The tokens too! At the moment, they have Goodtimer branding on, but that’s a branding opportunity. Could we partner with LEGO so that ten Goodtimer tokens gets you a LEGO set? There are opportunities to tie our token economy to brands. We’d just want to make sure the values of the brand align with our own.
Absolutely. And Cookie Monster is a great shout – I can totally see that! Away from licensing, what does the future hold for Goodtimer?
Our product roadmap includes lots more products to help kids of all ages learn healthy habits, from infancy to adulthood – including an app.
We designed Goodtimer to be a universal positive reinforcement platform because each family’s core values are different. That’s why we keep our house rules and token worksheets blank for parents to fill out. But with a Goodtimer app, parents will be able to input information about their child and get an even more customised solution. With the Goodtimer app, the product will be able evolve with the child as they get older helping them learn and grow as the reach new developmental milestones.
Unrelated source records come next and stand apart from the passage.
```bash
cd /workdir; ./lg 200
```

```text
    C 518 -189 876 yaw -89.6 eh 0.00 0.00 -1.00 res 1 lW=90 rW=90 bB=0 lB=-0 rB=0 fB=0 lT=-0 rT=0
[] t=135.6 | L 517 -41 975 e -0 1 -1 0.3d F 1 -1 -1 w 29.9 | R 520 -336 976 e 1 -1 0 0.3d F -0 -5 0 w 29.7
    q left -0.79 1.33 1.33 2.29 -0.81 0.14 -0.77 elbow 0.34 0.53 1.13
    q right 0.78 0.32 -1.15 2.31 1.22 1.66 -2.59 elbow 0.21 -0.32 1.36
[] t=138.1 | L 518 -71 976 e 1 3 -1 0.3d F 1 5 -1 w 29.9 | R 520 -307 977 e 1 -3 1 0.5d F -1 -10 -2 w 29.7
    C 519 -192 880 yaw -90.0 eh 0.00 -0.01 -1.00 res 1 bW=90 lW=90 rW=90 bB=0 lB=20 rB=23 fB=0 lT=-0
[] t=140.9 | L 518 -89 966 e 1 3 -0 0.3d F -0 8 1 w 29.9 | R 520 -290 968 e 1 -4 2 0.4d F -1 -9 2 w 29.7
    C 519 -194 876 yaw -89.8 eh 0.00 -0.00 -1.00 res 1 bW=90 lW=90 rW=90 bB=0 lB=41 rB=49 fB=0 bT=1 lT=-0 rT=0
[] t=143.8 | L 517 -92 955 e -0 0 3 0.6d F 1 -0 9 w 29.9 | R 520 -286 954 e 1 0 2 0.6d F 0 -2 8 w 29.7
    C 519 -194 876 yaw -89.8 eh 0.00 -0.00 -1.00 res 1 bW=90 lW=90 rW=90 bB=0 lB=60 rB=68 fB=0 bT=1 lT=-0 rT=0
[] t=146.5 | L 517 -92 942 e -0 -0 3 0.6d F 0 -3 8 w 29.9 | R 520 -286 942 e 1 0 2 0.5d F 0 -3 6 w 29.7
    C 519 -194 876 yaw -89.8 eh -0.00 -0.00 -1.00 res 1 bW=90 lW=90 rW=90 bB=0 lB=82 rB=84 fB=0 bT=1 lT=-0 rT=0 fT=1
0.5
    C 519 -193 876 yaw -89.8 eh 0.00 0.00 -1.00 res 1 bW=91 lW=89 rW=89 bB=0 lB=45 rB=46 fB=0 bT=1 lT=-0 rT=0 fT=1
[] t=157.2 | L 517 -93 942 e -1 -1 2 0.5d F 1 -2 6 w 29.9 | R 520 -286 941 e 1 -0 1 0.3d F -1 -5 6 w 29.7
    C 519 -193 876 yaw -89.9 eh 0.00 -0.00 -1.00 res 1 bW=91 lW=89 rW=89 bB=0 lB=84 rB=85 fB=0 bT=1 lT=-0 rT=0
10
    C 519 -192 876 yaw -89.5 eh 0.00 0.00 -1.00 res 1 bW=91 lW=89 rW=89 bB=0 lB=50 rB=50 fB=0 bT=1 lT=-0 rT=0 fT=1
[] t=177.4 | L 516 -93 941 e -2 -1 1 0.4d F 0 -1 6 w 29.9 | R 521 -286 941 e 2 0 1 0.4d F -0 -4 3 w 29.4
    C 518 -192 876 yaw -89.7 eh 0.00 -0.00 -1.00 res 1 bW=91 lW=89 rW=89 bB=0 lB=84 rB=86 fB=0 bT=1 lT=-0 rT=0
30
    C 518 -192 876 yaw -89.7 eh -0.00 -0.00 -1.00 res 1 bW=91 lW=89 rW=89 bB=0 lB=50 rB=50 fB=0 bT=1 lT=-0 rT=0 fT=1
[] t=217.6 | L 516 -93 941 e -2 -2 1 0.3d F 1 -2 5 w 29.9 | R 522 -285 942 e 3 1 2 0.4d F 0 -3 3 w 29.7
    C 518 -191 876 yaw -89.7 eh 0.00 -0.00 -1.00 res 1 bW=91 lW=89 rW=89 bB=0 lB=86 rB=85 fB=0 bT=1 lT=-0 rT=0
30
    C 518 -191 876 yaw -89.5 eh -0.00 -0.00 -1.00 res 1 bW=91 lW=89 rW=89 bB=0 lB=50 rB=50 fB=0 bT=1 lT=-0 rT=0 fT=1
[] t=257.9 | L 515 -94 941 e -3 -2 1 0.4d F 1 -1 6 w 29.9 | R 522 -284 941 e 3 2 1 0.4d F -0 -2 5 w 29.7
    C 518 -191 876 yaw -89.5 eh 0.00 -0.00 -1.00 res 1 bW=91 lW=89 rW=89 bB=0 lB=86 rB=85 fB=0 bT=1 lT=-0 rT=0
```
Do keep us posted on that! One last question: how do you fuel your creativity? What helps you have ideas?
For me, the best way to create new products is to listen to your customers at every opportunity. Whenever we answer a question that a customer has, we get a few new insights about their experience with the product and the challenges they are facing. Customer discovery should never stop. It’s important to always be searching for pain points and then get creative about how to make those pain points better. We embrace a philosophy and learn and grow, of continuous improvement.